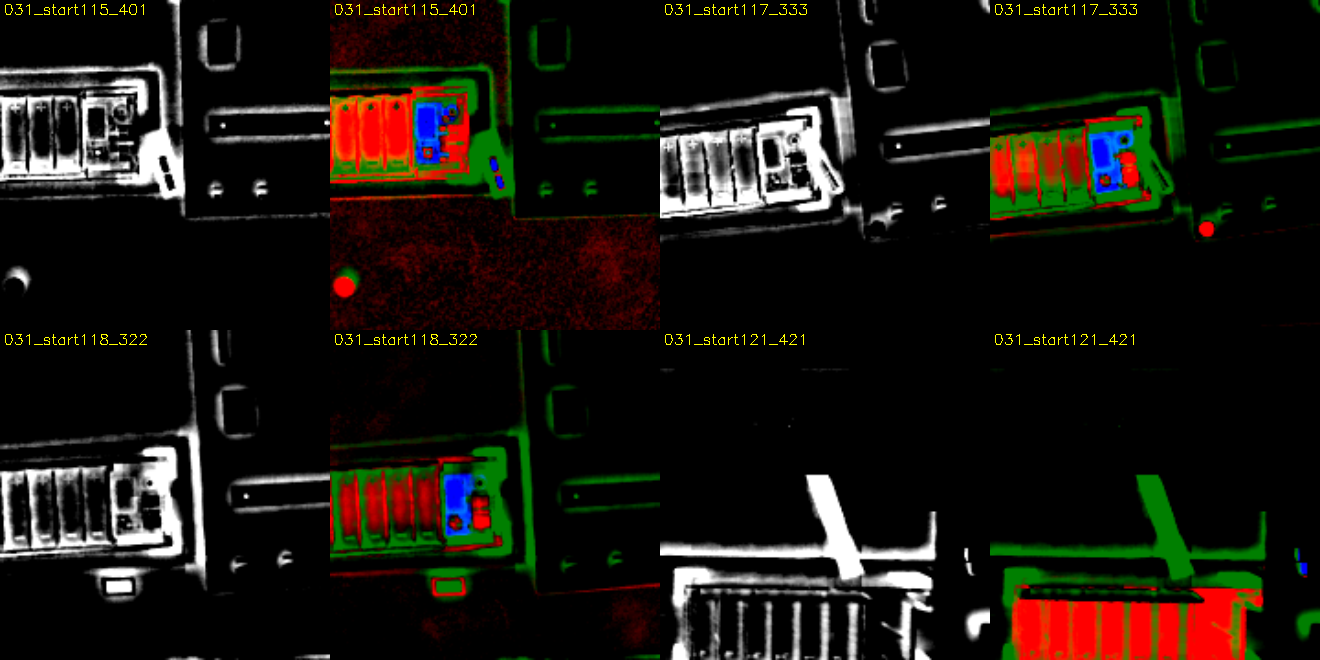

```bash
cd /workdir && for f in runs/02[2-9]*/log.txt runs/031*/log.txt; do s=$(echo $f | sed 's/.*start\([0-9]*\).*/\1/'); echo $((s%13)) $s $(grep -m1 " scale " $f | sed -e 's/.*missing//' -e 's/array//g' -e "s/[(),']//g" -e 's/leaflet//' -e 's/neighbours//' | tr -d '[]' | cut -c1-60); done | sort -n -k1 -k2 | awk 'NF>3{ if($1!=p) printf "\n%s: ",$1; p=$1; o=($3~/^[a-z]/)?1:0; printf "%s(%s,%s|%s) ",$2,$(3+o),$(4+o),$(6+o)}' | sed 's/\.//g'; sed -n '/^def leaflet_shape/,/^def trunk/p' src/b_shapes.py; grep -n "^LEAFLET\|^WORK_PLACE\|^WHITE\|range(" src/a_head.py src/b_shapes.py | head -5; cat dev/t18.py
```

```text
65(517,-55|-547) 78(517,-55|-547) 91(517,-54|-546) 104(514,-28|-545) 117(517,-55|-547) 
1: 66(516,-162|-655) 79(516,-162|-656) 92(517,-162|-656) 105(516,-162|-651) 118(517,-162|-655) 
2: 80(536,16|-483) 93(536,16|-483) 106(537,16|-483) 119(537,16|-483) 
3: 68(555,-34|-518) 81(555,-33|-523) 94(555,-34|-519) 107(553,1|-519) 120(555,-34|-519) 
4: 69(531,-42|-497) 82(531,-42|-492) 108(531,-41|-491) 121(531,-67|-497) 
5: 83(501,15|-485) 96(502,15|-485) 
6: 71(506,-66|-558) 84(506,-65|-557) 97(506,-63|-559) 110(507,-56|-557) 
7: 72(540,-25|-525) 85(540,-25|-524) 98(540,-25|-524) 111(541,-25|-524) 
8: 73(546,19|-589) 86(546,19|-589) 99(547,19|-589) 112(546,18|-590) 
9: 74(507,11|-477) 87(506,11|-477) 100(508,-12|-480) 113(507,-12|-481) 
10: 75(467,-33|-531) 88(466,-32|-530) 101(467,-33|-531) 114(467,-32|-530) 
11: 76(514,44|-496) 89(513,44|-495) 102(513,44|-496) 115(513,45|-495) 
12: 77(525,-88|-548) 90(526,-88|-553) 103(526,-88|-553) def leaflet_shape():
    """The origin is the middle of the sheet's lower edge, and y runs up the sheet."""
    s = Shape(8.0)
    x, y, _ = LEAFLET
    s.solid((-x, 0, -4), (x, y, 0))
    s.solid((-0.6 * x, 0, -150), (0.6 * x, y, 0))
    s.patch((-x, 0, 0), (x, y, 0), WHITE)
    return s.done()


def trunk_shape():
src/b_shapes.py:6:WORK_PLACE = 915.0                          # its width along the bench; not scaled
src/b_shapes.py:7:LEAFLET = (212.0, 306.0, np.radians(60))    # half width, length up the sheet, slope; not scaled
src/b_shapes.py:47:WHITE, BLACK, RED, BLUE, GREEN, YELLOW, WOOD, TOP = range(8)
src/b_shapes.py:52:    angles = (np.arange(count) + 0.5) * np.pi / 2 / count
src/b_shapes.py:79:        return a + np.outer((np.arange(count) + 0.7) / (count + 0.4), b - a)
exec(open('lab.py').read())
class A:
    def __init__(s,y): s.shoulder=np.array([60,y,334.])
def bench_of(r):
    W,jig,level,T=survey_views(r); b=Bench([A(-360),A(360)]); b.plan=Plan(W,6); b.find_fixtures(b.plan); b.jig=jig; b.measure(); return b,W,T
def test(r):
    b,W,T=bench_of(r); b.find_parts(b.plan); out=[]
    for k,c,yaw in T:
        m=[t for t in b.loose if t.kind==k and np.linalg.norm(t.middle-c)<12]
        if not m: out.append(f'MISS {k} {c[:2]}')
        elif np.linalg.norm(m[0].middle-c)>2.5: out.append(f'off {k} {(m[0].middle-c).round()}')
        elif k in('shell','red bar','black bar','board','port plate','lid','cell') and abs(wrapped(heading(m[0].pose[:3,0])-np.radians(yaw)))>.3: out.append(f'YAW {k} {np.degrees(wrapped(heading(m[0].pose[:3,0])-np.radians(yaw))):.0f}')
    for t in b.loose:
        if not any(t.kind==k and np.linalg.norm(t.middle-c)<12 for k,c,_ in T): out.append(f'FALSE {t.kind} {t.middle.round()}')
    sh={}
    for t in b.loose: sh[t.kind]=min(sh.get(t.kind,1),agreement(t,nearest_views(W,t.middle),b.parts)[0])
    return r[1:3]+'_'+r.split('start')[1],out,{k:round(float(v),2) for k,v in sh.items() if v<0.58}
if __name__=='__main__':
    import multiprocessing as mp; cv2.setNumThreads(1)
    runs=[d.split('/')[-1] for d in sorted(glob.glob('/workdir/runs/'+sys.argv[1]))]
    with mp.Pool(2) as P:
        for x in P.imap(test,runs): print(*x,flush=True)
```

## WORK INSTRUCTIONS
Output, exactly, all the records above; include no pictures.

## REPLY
```bash
cd /workdir && for f in runs/02[2-9]*/log.txt runs/031*/log.txt; do s=$(echo $f | sed 's/.*start\([0-9]*\).*/\1/'); echo $((s%13)) $s $(grep -m1 " scale " $f | sed -e 's/.*missing//' -e 's/array//g' -e "s/[(),']//g" -e 's/leaflet//' -e 's/neighbours//' | tr -d '[]' | cut -c1-60); done | sort -n -k1 -k2 | awk 'NF>3{ if($1!=p) printf "\n%s: ",$1; p=$1; o=($3~/^[a-z]/)?1:0; printf "%s(%s,%s|%s) ",$2,$(3+o),$(4+o),$(6+o)}' | sed 's/\.//g'; sed -n '/^def leaflet_shape/,/^def trunk/p' src/b_shapes.py; grep -n "^LEAFLET\|^WORK_PLACE\|^WHITE\|range(" src/a_head.py src/b_shapes.py | head -5; cat dev/t18.py
```

```text
65(517,-55|-547) 78(517,-55|-547) 91(517,-54|-546) 104(514,-28|-545) 117(517,-55|-547) 
1: 66(516,-162|-655) 79(516,-162|-656) 92(517,-162|-656) 105(516,-162|-651) 118(517,-162|-655) 
2: 80(536,16|-483) 93(536,16|-483) 106(537,16|-483) 119(537,16|-483) 
3: 68(555,-34|-518) 81(555,-33|-523) 94(555,-34|-519) 107(553,1|-519) 120(555,-34|-519) 
4: 69(531,-42|-497) 82(531,-42|-492) 108(531,-41|-491) 121(531,-67|-497) 
5: 83(501,15|-485) 96(502,15|-485) 
6: 71(506,-66|-558) 84(506,-65|-557) 97(506,-63|-559) 110(507,-56|-557) 
7: 72(540,-25|-525) 85(540,-25|-524) 98(540,-25|-524) 111(541,-25|-524) 
8: 73(546,19|-589) 86(546,19|-589) 99(547,19|-589) 112(546,18|-590) 
9: 74(507,11|-477) 87(506,11|-477) 100(508,-12|-480) 113(507,-12|-481) 
10: 75(467,-33|-531) 88(466,-32|-530) 101(467,-33|-531) 114(467,-32|-530) 
11: 76(514,44|-496) 89(513,44|-495) 102(513,44|-496) 115(513,45|-495) 
12: 77(525,-88|-548) 90(526,-88|-553) 103(526,-88|-553) def leaflet_shape():
    """The origin is the middle of the sheet's lower edge, and y runs up the sheet."""
    s = Shape(8.0)
    x, y, _ = LEAFLET
    s.solid((-x, 0, -4), (x, y, 0))
    s.solid((-0.6 * x, 0, -150), (0.6 * x, y, 0))
    s.patch((-x, 0, 0), (x, y, 0), WHITE)
    return s.done()


def trunk_shape():
src/b_shapes.py:6:WORK_PLACE = 915.0                          # its width along the bench; not scaled
src/b_shapes.py:7:LEAFLET = (212.0, 306.0, np.radians(60))    # half width, length up the sheet, slope; not scaled
src/b_shapes.py:47:WHITE, BLACK, RED, BLUE, GREEN, YELLOW, WOOD, TOP = range(8)
src/b_shapes.py:52:    angles = (np.arange(count) + 0.5) * np.pi / 2 / count
src/b_shapes.py:79:        return a + np.outer((np.arange(count) + 0.7) / (count + 0.4), b - a)
exec(open('lab.py').read())
class A:
    def __init__(s,y): s.shoulder=np.array([60,y,334.])
def bench_of(r):
    W,jig,level,T=survey_views(r); b=Bench([A(-360),A(360)]); b.plan=Plan(W,6); b.find_fixtures(b.plan); b.jig=jig; b.measure(); return b,W,T
def test(r):
    b,W,T=bench_of(r); b.find_parts(b.plan); out=[]
    for k,c,yaw in T:
        m=[t for t in b.loose if t.kind==k and np.linalg.norm(t.middle-c)<12]
        if not m: out.append(f'MISS {k} {c[:2]}')
        elif np.linalg.norm(m[0].middle-c)>2.5: out.append(f'off {k} {(m[0].middle-c).round()}')
        elif k in('shell','red bar','black bar','board','port plate','lid','cell') and abs(wrapped(heading(m[0].pose[:3,0])-np.radians(yaw)))>.3: out.append(f'YAW {k} {np.degrees(wrapped(heading(m[0].pose[:3,0])-np.radians(yaw))):.0f}')
    for t in b.loose:
        if not any(t.kind==k and np.linalg.norm(t.middle-c)<12 for k,c,_ in T): out.append(f'FALSE {t.kind} {t.middle.round()}')
    sh={}
    for t in b.loose: sh[t.kind]=min(sh.get(t.kind,1),agreement(t,nearest_views(W,t.middle),b.parts)[0])
    return r[1:3]+'_'+r.split('start')[1],out,{k:round(float(v),2) for k,v in sh.items() if v<0.58}
if __name__=='__main__':
    import multiprocessing as mp; cv2.setNumThreads(1)
    runs=[d.split('/')[-1] for d in sorted(glob.glob('/workdir/runs/'+sys.argv[1]))]
    with mp.Pool(2) as P:
        for x in P.imap(test,runs): print(*x,flush=True)
```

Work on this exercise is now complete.